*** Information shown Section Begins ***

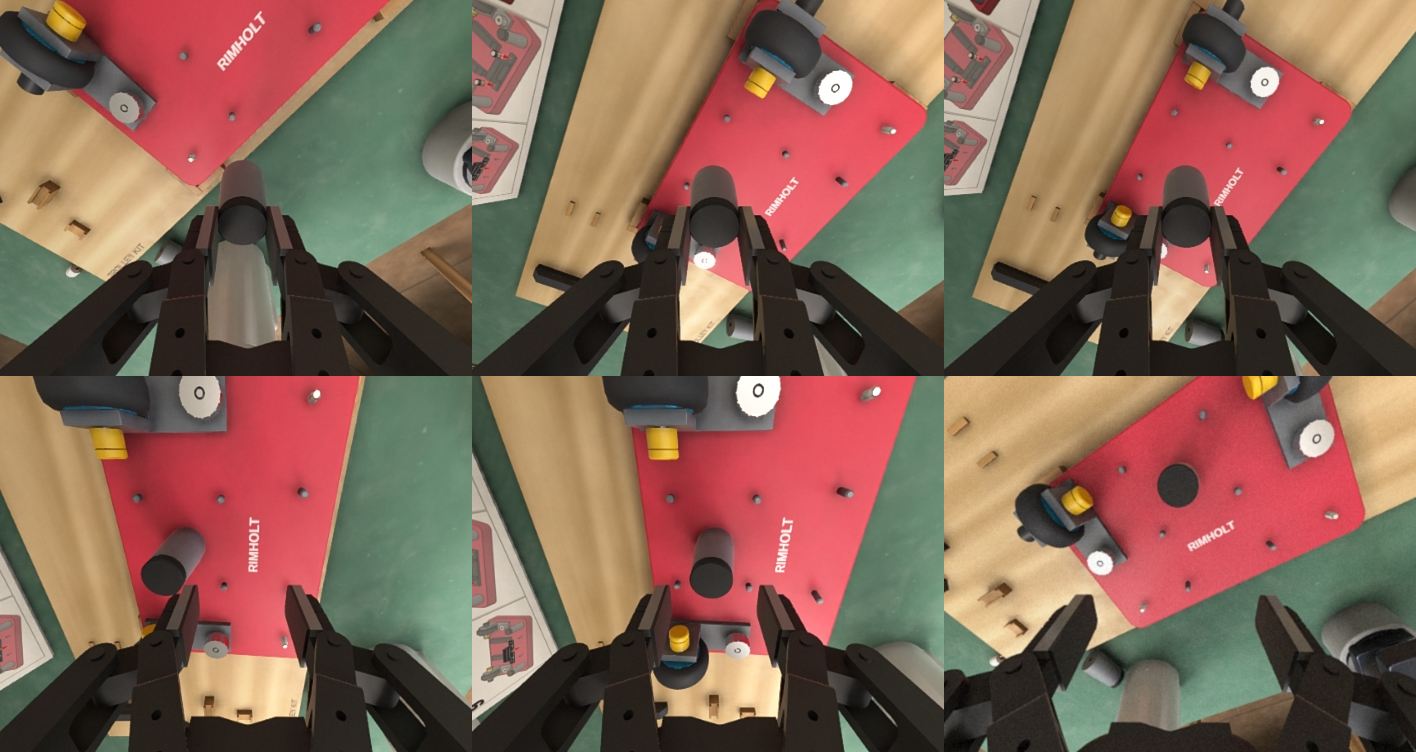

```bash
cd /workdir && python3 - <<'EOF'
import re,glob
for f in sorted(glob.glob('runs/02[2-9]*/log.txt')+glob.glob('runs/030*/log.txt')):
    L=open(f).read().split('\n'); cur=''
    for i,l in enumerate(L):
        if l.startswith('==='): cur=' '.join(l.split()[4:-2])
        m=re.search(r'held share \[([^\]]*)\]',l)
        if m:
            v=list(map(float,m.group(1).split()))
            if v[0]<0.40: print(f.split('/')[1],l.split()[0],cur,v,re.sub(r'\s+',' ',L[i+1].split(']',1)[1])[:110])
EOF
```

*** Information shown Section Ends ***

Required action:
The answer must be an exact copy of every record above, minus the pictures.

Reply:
```bash
cd /workdir && python3 - <<'EOF'
import re,glob
for f in sorted(glob.glob('runs/02[2-9]*/log.txt')+glob.glob('runs/030*/log.txt')):
    L=open(f).read().split('\n'); cur=''
    for i,l in enumerate(L):
        if l.startswith('==='): cur=' '.join(l.split()[4:-2])
        m=re.search(r'held share \[([^\]]*)\]',l)
        if m:
            v=list(map(float,m.group(1).split()))
            if v[0]<0.40: print(f.split('/')[1],l.split()[0],cur,v,re.sub(r'\s+',' ',L[i+1].split(']',1)[1])[:110])
EOF
```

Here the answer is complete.